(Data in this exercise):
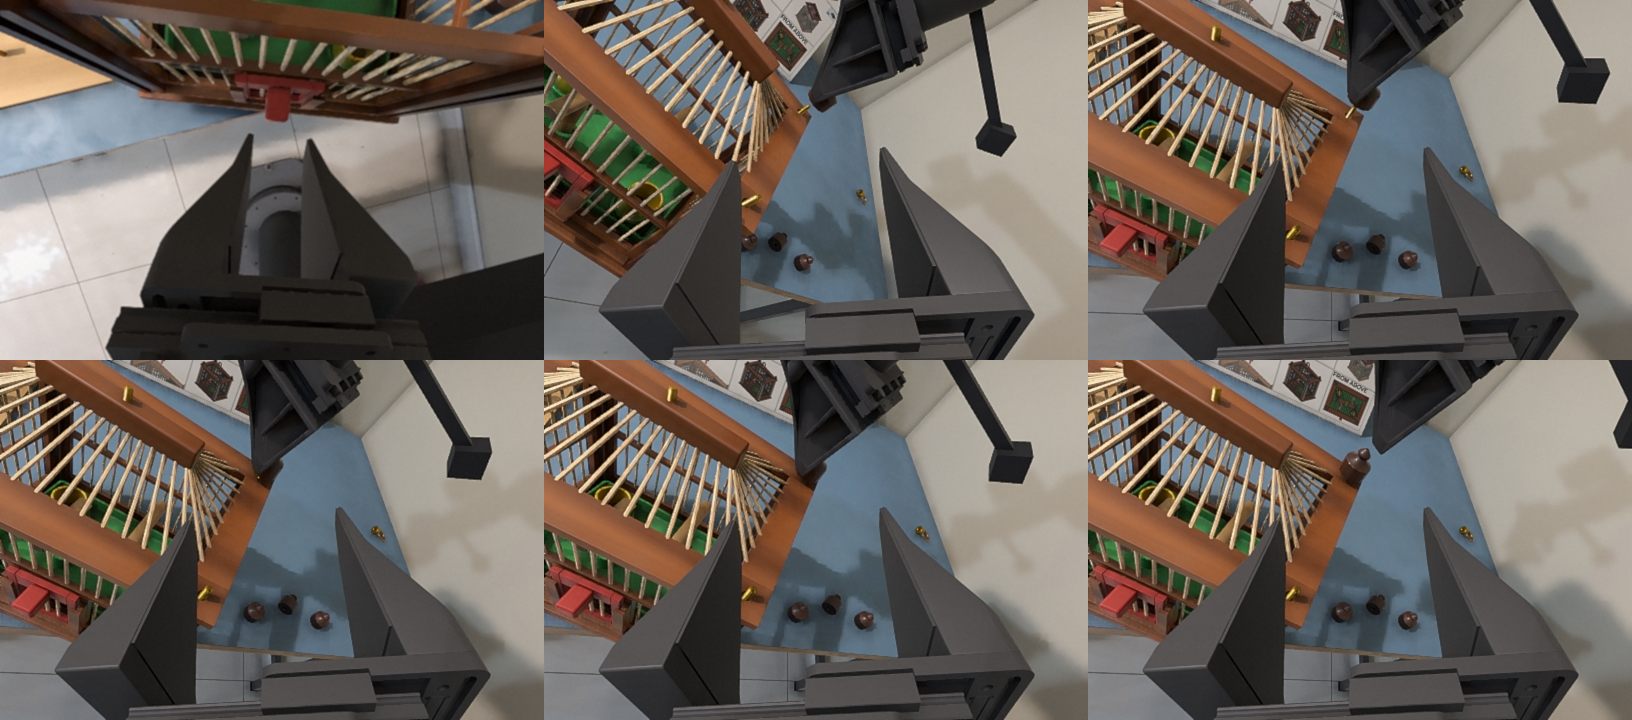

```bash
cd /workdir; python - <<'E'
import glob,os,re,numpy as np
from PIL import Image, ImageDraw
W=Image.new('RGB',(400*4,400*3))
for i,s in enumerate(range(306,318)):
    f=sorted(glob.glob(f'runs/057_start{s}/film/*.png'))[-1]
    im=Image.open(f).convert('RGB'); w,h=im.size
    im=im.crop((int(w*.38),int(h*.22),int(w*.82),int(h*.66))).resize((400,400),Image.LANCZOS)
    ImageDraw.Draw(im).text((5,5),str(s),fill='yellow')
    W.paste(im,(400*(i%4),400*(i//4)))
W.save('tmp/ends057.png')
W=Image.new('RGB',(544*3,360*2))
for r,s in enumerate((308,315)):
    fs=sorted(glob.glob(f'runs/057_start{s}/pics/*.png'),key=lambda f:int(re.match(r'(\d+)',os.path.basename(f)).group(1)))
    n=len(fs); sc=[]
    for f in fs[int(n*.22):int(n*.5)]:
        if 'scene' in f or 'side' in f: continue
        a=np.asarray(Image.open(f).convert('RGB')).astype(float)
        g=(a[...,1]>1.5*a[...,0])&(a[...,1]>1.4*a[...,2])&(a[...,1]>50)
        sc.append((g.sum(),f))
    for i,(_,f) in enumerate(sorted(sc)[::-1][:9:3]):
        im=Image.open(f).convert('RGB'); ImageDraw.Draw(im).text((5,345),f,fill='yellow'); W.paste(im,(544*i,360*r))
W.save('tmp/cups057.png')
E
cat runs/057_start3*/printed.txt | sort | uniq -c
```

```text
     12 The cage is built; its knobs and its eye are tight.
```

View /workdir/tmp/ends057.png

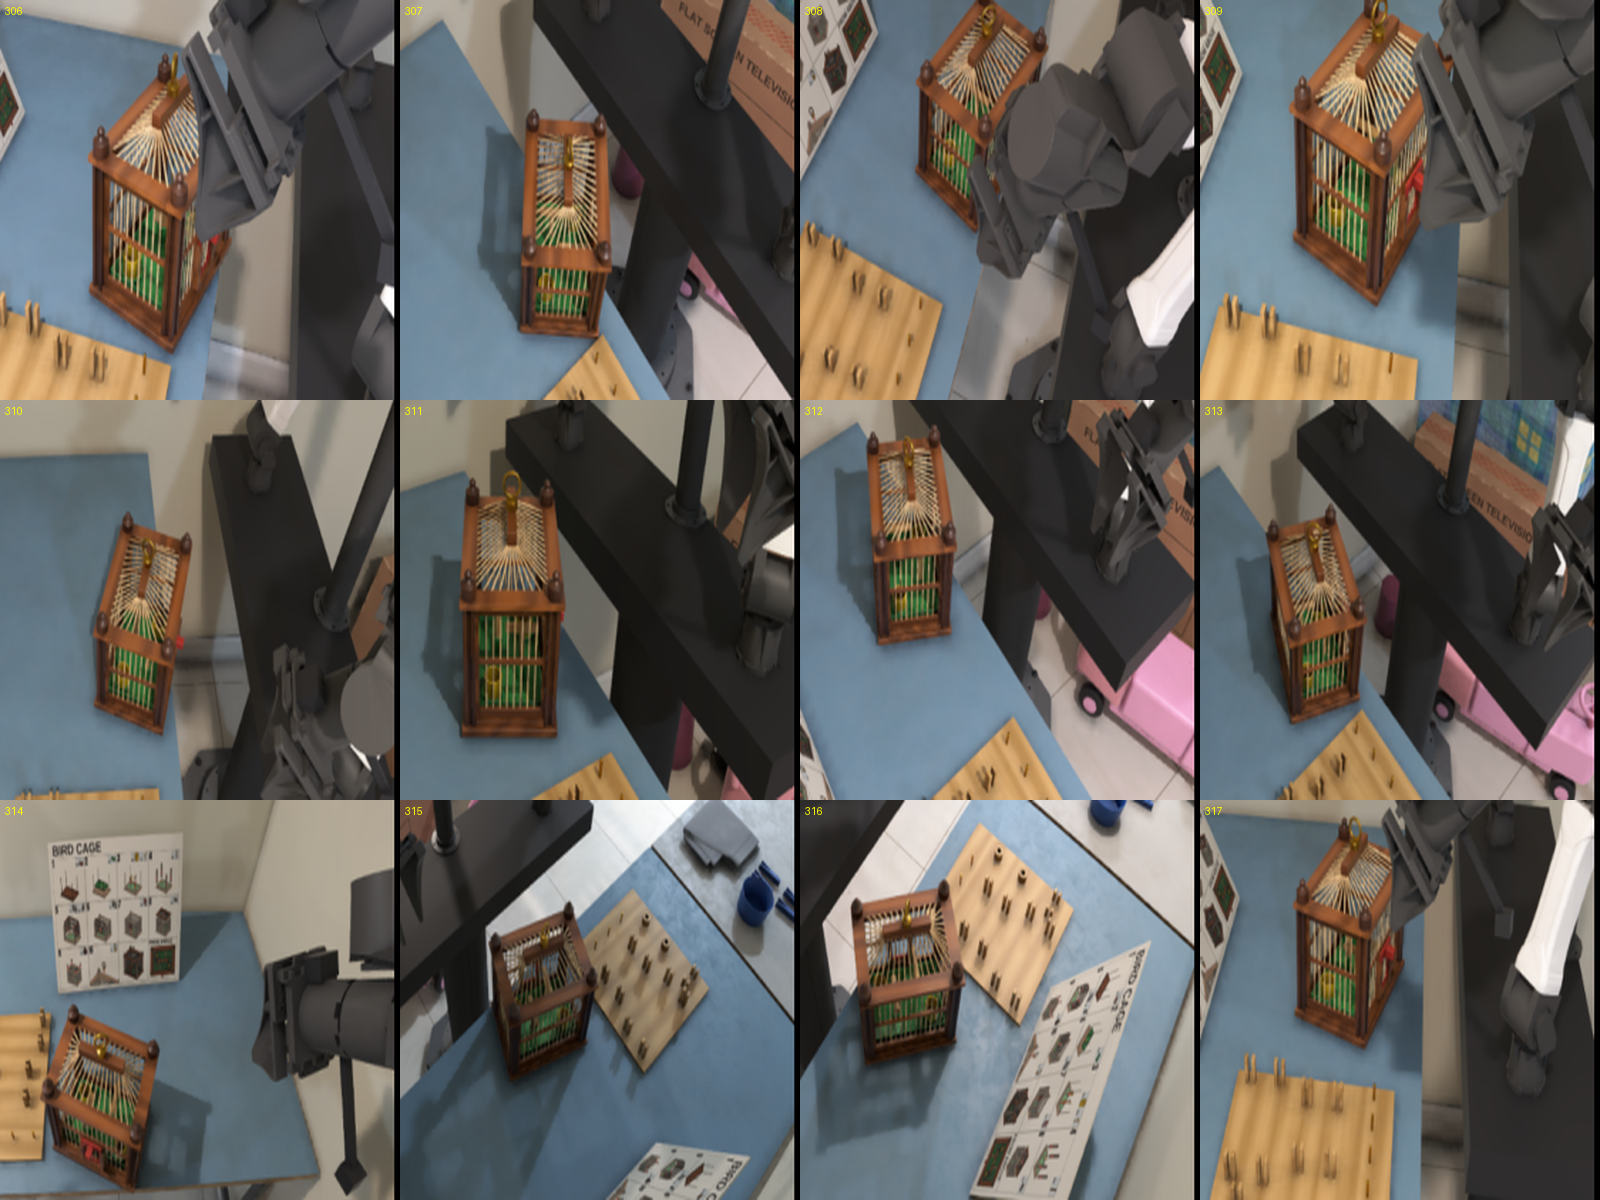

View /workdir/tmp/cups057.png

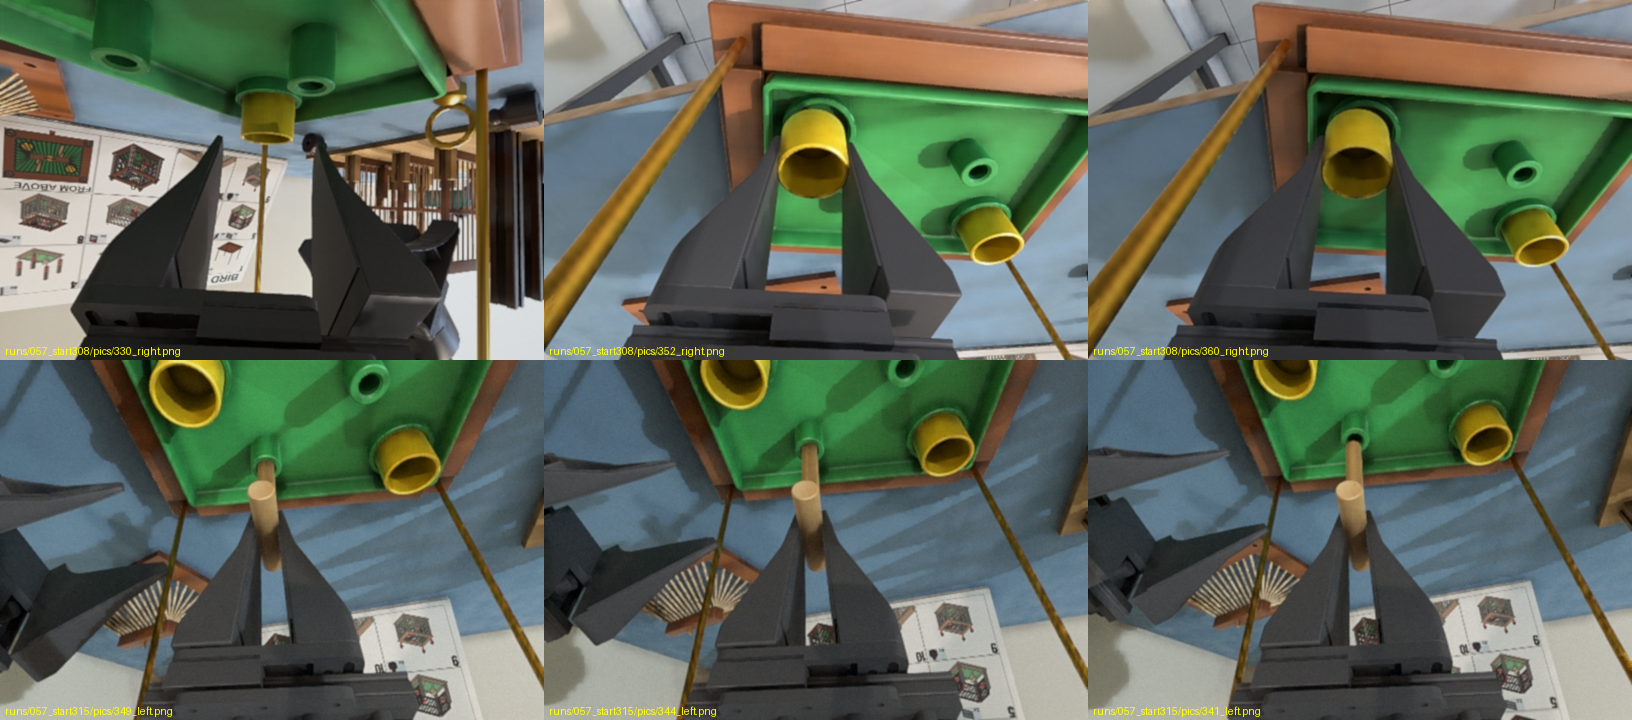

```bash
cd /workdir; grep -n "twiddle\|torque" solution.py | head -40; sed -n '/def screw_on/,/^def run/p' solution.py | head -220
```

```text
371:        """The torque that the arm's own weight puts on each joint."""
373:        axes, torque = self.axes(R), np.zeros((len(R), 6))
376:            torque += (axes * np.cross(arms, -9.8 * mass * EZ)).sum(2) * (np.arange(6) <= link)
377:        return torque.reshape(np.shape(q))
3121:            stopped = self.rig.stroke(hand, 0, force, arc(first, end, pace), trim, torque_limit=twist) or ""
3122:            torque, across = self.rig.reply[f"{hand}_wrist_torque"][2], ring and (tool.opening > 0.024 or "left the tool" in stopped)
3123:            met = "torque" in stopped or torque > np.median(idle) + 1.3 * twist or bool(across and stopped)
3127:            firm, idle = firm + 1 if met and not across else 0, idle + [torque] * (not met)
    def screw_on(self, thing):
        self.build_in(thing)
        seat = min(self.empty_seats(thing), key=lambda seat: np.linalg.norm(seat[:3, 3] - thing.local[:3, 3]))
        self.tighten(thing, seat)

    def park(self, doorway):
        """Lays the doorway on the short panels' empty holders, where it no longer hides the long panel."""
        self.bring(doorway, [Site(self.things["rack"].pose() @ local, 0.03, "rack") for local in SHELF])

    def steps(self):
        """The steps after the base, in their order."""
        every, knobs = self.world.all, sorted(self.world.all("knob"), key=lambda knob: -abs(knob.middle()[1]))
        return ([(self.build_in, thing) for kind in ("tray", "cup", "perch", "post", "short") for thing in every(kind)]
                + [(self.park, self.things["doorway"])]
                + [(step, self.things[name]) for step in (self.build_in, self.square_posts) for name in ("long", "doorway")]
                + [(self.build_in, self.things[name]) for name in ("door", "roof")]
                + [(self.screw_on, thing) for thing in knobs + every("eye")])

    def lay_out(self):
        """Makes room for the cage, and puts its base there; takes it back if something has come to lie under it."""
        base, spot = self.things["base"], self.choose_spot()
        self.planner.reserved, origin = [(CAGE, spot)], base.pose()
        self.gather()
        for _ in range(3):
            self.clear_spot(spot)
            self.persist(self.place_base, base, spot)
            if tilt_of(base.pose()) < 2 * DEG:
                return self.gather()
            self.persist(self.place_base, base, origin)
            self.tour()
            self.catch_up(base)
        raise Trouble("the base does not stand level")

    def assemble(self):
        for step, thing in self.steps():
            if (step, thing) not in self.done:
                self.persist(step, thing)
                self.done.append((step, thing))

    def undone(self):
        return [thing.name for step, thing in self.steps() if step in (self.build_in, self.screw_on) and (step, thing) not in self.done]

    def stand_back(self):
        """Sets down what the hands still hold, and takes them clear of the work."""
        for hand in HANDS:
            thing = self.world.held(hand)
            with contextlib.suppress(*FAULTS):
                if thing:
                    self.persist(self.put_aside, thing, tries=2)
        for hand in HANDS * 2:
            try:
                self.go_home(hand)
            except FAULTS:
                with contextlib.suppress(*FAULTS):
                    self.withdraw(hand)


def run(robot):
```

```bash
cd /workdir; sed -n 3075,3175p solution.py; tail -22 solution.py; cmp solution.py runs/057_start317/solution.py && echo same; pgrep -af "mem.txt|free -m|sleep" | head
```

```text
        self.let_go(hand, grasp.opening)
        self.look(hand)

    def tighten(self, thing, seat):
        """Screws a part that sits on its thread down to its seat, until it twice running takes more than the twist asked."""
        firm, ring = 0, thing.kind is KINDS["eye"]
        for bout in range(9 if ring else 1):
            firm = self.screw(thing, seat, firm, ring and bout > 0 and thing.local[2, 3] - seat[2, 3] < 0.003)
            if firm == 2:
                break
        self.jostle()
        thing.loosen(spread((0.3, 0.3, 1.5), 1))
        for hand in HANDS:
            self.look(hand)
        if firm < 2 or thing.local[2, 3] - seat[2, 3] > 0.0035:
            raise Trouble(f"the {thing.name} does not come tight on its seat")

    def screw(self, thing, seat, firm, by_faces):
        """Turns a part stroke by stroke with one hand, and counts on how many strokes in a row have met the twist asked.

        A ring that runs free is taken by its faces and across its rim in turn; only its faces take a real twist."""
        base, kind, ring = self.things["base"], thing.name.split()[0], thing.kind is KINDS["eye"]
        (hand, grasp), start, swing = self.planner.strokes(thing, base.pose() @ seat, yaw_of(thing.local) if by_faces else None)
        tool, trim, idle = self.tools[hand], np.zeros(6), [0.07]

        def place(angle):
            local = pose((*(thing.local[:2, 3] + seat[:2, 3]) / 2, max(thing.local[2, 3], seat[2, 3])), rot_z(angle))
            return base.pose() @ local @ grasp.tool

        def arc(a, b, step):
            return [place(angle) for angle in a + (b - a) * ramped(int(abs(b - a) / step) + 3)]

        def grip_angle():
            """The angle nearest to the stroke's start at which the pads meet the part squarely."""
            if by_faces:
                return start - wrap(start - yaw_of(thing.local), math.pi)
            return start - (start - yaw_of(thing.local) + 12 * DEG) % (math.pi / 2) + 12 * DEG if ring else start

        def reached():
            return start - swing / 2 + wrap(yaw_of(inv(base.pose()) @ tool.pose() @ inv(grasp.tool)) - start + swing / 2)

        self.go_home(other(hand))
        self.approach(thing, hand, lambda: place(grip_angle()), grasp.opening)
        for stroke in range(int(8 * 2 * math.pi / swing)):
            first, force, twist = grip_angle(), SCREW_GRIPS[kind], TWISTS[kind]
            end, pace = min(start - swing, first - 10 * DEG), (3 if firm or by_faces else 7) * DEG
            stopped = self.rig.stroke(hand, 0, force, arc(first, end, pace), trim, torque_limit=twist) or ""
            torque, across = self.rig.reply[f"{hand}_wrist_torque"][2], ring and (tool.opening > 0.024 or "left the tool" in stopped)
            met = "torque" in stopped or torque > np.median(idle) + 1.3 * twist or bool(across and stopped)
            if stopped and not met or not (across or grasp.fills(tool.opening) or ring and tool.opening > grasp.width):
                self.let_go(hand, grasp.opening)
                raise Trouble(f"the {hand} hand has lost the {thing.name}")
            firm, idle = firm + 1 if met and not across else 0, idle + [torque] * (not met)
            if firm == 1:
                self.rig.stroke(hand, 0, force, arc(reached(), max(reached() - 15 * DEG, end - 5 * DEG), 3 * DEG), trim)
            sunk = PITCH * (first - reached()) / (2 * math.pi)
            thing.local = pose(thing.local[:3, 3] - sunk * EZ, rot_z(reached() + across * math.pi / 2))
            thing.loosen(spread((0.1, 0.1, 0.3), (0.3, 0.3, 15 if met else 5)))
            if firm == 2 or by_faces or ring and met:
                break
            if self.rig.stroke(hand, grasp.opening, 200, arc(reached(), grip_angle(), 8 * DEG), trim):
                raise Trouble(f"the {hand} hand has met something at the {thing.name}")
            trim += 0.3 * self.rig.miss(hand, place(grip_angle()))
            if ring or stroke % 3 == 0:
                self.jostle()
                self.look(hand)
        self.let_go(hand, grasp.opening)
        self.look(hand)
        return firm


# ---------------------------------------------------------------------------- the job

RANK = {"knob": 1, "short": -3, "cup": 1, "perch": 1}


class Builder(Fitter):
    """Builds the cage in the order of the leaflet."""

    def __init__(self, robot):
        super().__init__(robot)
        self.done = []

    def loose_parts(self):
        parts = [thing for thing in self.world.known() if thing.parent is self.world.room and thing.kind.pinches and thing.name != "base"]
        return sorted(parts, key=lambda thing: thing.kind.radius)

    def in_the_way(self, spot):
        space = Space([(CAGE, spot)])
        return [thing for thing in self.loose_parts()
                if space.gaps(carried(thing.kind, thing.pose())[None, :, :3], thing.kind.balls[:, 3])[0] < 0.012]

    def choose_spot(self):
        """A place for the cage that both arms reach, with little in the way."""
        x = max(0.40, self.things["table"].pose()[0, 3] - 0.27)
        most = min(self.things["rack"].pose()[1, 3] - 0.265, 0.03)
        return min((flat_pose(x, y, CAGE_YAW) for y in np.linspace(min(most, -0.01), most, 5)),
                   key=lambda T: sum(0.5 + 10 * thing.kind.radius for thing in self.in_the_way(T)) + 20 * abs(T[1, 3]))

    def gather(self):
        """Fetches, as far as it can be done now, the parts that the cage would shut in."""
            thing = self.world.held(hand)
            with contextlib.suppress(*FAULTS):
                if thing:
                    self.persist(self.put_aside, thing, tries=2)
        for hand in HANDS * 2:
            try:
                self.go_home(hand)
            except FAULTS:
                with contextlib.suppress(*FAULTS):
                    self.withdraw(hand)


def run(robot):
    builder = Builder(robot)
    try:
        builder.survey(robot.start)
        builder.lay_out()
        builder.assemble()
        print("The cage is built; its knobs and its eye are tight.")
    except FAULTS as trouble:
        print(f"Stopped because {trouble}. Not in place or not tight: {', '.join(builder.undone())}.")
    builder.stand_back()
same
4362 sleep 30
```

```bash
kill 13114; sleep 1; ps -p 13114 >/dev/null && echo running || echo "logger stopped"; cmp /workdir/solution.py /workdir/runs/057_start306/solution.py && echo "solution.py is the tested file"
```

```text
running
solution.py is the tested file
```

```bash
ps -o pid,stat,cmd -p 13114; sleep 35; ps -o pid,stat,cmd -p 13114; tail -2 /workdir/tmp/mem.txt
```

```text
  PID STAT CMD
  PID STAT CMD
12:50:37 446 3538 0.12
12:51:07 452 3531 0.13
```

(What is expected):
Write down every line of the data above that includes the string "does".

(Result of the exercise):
        raise Trouble("the base does not stand level")
            raise Trouble(f"the {thing.name} does not come tight on its seat")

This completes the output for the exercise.